Gobierno de España

Votos, querellas y ejemplaridad

La Razón
La RazónLa Razón

En la agenda de quien aspire –de buena fe– a la reforma del sistema político, junto con asuntos relevantes como la organización territorial o la Justicia, seguro que tendrá anotado algo sobre el régimen electoral. Probablemente pensará que debe reformarse para que refleje mejor la voluntad popular plasmada en votos o evite que fuerzas minoritarias tengan un poder determinante o se garantice que gobierne la lista más votada.

Esto último –que gobierne el más votado– parece justo, pero habría que matizar: 10 es desde luego más que 5 y también más que 6, pero 5 más 6 es 11 y 11 no cabe duda de que es más que 10. Quiero decir que si entre los que representan 5 y 6 hay más similitudes que diferencias y llegan a un acuerdo, no parece injusto que gobiernen: impedirlo sería poner puertas al campo y ahormar en exceso el juego político.

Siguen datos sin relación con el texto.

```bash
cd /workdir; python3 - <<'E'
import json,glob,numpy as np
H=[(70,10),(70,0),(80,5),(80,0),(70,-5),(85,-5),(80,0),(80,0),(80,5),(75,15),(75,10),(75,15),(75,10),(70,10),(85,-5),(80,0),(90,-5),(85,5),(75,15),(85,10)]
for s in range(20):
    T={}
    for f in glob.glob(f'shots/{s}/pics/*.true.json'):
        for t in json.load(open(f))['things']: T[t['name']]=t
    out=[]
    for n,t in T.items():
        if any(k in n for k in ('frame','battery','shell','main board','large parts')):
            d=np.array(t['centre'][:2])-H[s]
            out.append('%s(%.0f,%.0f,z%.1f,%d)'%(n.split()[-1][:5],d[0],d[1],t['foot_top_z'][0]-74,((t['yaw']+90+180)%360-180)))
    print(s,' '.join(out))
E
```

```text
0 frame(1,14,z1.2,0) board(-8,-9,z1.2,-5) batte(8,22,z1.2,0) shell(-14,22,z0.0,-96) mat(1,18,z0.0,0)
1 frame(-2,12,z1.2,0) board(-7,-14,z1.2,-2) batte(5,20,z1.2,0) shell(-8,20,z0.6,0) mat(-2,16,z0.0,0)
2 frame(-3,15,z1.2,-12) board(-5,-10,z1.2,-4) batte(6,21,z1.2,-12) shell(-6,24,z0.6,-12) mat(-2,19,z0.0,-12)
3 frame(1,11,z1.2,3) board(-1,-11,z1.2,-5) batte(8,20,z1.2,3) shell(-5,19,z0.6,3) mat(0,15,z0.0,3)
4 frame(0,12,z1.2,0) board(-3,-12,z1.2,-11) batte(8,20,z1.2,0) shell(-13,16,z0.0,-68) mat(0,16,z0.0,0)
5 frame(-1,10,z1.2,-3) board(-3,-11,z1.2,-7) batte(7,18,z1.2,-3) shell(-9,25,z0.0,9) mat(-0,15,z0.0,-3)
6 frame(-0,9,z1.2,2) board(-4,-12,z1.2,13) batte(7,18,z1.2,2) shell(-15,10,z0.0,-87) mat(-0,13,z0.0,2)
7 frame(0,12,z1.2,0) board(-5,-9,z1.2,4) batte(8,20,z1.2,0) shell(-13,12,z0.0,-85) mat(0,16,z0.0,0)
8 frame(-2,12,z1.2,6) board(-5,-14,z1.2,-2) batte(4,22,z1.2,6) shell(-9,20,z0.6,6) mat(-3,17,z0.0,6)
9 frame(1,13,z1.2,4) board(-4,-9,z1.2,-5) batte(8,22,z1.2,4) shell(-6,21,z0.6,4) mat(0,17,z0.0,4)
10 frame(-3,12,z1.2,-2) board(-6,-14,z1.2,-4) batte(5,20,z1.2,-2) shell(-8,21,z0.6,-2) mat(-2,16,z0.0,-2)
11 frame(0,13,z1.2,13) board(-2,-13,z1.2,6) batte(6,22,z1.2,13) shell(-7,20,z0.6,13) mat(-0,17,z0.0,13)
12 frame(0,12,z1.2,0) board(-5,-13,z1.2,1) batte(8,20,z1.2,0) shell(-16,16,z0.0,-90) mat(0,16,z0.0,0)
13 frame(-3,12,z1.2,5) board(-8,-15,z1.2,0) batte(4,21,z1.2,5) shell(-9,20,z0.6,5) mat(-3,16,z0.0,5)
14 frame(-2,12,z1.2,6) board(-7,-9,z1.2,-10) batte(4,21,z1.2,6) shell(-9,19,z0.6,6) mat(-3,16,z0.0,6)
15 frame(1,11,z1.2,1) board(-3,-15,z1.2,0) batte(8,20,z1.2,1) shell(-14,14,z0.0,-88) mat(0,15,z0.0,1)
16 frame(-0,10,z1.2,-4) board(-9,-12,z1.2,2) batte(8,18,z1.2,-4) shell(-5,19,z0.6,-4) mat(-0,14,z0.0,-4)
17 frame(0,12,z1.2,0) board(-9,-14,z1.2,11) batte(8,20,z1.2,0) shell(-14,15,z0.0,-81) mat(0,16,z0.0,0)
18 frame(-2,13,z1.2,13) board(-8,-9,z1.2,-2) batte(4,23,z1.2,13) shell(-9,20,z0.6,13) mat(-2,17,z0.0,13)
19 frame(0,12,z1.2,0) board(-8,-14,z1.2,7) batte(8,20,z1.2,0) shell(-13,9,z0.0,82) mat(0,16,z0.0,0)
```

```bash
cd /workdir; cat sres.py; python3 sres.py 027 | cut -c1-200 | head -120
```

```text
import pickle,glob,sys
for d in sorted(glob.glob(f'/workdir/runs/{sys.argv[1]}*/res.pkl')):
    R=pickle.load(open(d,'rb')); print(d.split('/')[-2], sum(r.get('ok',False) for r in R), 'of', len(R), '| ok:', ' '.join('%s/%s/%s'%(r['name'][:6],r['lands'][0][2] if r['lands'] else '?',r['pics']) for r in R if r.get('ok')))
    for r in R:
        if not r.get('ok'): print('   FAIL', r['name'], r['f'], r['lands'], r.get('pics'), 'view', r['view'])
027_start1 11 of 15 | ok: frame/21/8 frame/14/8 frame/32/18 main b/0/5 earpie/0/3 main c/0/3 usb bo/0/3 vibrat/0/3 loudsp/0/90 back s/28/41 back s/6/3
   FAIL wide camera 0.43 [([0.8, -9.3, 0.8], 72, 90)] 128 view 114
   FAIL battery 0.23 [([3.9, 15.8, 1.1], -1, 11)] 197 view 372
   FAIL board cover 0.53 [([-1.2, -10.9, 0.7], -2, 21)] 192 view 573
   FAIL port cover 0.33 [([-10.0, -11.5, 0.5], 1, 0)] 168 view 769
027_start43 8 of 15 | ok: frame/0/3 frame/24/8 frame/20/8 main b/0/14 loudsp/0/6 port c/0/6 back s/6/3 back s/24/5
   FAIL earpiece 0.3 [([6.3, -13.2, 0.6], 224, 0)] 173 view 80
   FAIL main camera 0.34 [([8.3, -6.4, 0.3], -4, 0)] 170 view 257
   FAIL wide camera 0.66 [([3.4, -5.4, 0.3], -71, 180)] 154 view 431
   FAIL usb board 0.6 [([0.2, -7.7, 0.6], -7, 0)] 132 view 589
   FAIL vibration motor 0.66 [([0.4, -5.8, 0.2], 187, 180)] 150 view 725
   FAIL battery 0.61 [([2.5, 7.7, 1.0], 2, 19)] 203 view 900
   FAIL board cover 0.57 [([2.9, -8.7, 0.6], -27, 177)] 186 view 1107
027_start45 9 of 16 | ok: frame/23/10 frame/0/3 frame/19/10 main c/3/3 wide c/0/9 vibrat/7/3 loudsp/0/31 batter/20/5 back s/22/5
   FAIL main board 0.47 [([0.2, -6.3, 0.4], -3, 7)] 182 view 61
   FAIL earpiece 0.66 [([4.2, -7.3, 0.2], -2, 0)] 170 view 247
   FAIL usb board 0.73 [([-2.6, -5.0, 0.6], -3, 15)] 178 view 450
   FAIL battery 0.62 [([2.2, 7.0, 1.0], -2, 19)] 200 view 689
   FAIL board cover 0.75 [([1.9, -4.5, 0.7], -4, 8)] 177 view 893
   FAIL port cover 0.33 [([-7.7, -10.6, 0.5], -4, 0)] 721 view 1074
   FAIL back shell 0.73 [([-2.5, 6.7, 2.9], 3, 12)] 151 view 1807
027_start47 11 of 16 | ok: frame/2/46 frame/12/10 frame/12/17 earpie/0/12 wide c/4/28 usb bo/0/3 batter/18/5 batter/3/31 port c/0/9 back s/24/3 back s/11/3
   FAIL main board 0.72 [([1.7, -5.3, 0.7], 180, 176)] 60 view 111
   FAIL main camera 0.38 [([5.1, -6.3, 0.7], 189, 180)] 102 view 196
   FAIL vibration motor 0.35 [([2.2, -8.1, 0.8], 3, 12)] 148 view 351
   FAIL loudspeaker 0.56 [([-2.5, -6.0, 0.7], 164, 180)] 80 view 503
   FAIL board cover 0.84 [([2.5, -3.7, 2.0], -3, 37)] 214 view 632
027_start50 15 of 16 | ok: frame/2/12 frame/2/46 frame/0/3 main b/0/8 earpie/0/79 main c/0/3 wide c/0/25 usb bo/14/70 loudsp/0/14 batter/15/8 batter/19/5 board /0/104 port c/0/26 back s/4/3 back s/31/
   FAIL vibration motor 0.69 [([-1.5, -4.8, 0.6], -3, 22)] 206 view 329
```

Otra cosa sería ir a un sistema mayoritario de doble vuelta y que sean los electores quienes otorguen esa mayoría y no que sea fruto de negociaciones opacas.

Invitaría así al reformista para que en su agenda ese tema, no voy a decir que lo tache, pero sí que descienda en su escala de prioridades. Porque más que la matemática electoral, lo prioritario es la limpieza política, la regeneración del sistema de partidos y desde luego el respeto al votante. Eso abarcaría muchos y nada desdeñables temas: cómo se financian los partidos; que se conjure la partitocracia, entendida como colonización partidista de las instituciones de las que depende la realidad de eso que los anglosajones denominan controles y equilibrios de poderes; que sean leales a su electorado y no se avergüencen de él; que no se desdigan de lo que le han prometido o que no trinquen, es decir, que no roben, expresión esa –trincar– castiza y por lo demás nada vulgar: para la Real Academia robar es su cuarta acepción.

Vuelvo a tomar la agenda del reformista, paso páginas y leo que tiene apuntado otro tema: reforma de la acción popular, es decir, la acción penal que puede ejercer todo ciudadano. No debe confundirse con la acción particular que ejerce el perjudicado por un delito –la víctima, vamos– o la acción civil que ejerce quien interesa una reparación económica o material por el daño que le ha causado el delito. La reforma de la acción popular es algo más delicado de lo que parece porque está garantizada por la Constitución, que la regula como una de las formas que tienen los ciudadanos para participar en la Justicia, además del jurado.

Sin embargo, a nadie se le escapa que recientes episodios muestran que se pueden producir abusos, que incluso el ejercicio de la acción popular pone en manos de querellantes profesionales un arma para chantajear. Por ejemplo, que se haya destapado cómo Manos Limpias la empleaba no le da buena prensa –a la acción popular– y abona la idea de restringirla, algo que no ha dejado de rondar al legislador, mejor dicho, a los partidos políticos, especialmente a quienes tanto disgustos les ha deparado. Incluso el presidente del Poder Judicial acaba de abogar por restringirla y evitar su abuso.

La idea es razonable, pero también habría que matizar: más que restringir, quizás habría que plantearse que quien abusa y se convierte en querellante por sistema o emplea la acción popular para doblegar voluntades, sufra las consecuencias del abuso. O dicho de otra forma: usted podrá querellarse, pero le conviene llevar razón si no sufrirá las consecuencias de ser chantajista o un querellante torticero o de gatillo fácil.

No rechazo la necesidad de estas reformas, sí que se pretexten para ocultar realidades muy graves e inquietantes. La del sistema electoral no puede llevar a olvidar que tras una excesiva pulverización electoral y los radicalismos revolucionarios emergentes está, en parte, la crisis de los grandes partidos por razones de corrupción y pérdida de credibilidad y eso no se ataja con reformas electorales; y la reforma de la acción popular no puede tampoco pretextarse como conjuro para que, a duras penas, se desvíe la atención de conductas censurables en personas e instituciones a los que le es exigible otra conducta. Para empezar, ejemplaridad.